- Monday, 16 July 2012
As Funeral Poverty hits a record £118 million, a new report sheds light on the emotional and financial distress families suffer when looking to the welfare state for support with funeral payment
- Almost half of 69,000 applications for a Funeral Payment (FP) rejected
- So-called “pauper’s funerals” (Public Health Funerals) expected to rise as it becomes “too expensive for poor people to die”
- Funeral Payment applicants forced into debt by committing to funeral cost of £1,000s prior to finding out if they will receive state support
A new Cost of Dying Special Report into Social Fund Funeral Payments from Sun Life Direct and the University of Bath reveals that the Funeral Payment scheme, intended to contribute to the cost of funerals for the most vulnerable in society, is failing to meet mounting demand. As the cost of funerals increases and economic austerity continues, the report warns that a burgeoning older population is likely to bring ever-increasing pressure on an already stretched system.
69,000 applications were made for a Funeral Payment last year; moreover, almost half were rejected, leaving large numbers of vulnerable people having to consider alternatives such as a Public Health Funeral or, so-called, “pauper’s funerals”. Even for those successful in their application, the typical sum awarded of £1,217 falls far short of today’s average cost of £3,091 for a funeral, leaving many with significant outstanding debt to pay.
The study paints a picture of an outdated support system at odds with the reality of modern day funerals. For example, the research indicates that the process through which family members are currently assessed is unclear and relies too heavily on traditional notions of the ‘nuclear family’, not taking into account the quality of relationships and the inclination to pay towards the deceased’s funeral. As such, survey respondents were often left feeling confused, frustrated and a sense of social shame when applying for assistance. Furthermore, the process was also felt to exacerbate claimants’ ill health, over half of whom were seeking help for depression, anxiety and insomnia.
Within an international context, the study suggests that the UK is in a weak position to address the provision of state support for those who cannot afford a funeral. An emphasis on individualism that regards death as a private event, a reliance on a free market economy to regulate funeral costs and a political narrative of welfare dependency rather than entitlement make for a perfect storm of disadvantage to confront the underlying issues.

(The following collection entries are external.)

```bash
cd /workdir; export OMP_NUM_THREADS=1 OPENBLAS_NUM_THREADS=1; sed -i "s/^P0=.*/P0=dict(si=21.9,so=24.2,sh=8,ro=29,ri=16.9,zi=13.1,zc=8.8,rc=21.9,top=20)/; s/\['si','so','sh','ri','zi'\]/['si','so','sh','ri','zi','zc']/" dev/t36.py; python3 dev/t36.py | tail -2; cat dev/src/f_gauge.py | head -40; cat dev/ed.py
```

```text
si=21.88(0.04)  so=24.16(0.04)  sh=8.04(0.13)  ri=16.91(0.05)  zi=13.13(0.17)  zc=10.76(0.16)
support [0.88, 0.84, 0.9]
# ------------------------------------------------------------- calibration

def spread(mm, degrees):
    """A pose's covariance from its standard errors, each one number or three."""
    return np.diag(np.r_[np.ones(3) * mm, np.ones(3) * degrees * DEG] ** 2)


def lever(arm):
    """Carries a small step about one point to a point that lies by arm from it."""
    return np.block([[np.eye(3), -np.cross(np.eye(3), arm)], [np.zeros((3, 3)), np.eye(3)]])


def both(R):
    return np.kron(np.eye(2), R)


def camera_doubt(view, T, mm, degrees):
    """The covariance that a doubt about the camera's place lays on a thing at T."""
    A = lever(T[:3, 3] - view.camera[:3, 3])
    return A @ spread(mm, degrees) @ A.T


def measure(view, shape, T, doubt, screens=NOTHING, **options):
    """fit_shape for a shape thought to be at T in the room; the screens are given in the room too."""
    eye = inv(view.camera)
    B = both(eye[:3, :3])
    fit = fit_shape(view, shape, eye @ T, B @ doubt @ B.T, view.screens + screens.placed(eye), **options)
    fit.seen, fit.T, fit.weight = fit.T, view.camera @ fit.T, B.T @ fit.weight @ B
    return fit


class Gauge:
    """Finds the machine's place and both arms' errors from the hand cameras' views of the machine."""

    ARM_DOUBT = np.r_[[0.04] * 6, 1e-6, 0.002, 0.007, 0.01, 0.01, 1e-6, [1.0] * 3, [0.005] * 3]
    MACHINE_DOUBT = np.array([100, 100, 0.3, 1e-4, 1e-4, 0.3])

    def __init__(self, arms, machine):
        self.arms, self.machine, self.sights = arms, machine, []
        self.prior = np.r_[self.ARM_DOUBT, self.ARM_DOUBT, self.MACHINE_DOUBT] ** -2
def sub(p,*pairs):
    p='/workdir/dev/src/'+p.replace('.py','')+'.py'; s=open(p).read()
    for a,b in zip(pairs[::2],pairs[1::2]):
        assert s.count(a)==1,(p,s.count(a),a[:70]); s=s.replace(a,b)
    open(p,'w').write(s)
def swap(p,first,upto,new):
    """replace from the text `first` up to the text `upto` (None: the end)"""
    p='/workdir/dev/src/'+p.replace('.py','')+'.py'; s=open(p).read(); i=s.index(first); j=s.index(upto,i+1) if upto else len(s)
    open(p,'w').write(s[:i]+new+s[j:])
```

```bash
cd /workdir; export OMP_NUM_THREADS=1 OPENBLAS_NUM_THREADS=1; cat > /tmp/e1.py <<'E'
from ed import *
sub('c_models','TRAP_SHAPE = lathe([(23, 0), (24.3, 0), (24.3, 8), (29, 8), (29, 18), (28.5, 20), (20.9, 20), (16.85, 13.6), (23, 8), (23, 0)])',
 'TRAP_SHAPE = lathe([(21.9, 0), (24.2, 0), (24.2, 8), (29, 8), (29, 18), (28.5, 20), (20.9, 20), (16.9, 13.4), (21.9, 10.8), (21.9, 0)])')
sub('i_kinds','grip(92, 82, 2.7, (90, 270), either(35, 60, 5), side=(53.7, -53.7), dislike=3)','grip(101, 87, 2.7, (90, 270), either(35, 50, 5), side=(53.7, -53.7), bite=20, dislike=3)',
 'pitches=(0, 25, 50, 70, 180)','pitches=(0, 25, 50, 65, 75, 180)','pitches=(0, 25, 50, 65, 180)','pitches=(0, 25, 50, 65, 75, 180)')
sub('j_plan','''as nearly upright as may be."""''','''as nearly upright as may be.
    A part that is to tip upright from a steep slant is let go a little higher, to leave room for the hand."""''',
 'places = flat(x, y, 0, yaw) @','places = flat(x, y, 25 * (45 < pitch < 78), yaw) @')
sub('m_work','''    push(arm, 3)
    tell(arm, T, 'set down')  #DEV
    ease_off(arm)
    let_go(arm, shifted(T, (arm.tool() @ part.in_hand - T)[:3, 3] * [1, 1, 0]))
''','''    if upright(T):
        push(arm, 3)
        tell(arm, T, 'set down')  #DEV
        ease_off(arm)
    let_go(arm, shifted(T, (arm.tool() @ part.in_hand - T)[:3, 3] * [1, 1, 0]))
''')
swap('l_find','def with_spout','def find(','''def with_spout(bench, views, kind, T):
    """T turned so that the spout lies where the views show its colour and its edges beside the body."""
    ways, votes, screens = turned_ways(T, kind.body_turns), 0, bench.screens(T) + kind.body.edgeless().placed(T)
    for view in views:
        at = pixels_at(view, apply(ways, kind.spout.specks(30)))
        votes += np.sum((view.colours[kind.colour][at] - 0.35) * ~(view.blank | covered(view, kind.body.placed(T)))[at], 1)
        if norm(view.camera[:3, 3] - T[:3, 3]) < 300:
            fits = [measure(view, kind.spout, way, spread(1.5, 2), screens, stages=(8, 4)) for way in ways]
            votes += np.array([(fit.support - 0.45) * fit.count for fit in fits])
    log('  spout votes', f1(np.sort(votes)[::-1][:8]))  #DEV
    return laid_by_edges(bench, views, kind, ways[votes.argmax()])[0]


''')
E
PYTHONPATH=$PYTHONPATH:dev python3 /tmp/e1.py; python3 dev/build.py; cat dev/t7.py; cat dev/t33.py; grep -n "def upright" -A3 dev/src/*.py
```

Dr Kate Woodthorpe, a lecturer in Sociology at the University of Bath and author of the report, comments: “Quite simply, it is becoming too expensive for poor people to die. Thousands of the most vulnerable in society are being let down by a system of state support that lacks coherence and is so unclear that some applicants have to resort to alternative means to organise a funeral. One participant in the study decided to undertake a DIY funeral, buying her mother’s coffin from the internet and picking up the body from the hospital in her car. She subsequently sold the car to generate cash to pay for the funeral costs.”
The UK’s ageing demographic is also set to worsen the problem of state support for funerals. Last year alone, the number of applications rejected for a Funeral Payment increased by 6.9 per cent, and this is likely to jump again as the death rate is forecast to rise by 17 per cent each year for the next 15 years. With rising concerns about pensioner poverty and the cost of social care, having sufficient resources on hand to pay for a funeral is set to become an issue for a growing number of people.
Simon Cox, head of life planning at Sun Life Direct, says: “We have to ask ourselves whether the current infrastructure for end of life support is fit for purpose. Something must be done, and quickly. A good starting point would be to address the issue of timing. More often than not the claimant will need to commit to funeral payment prior to confirmation whether they will receive support. Bereaved people must know what they will receive before they agree to taking on debts, otherwise we will see the most vulnerable caught in a spiral of debt and distress.”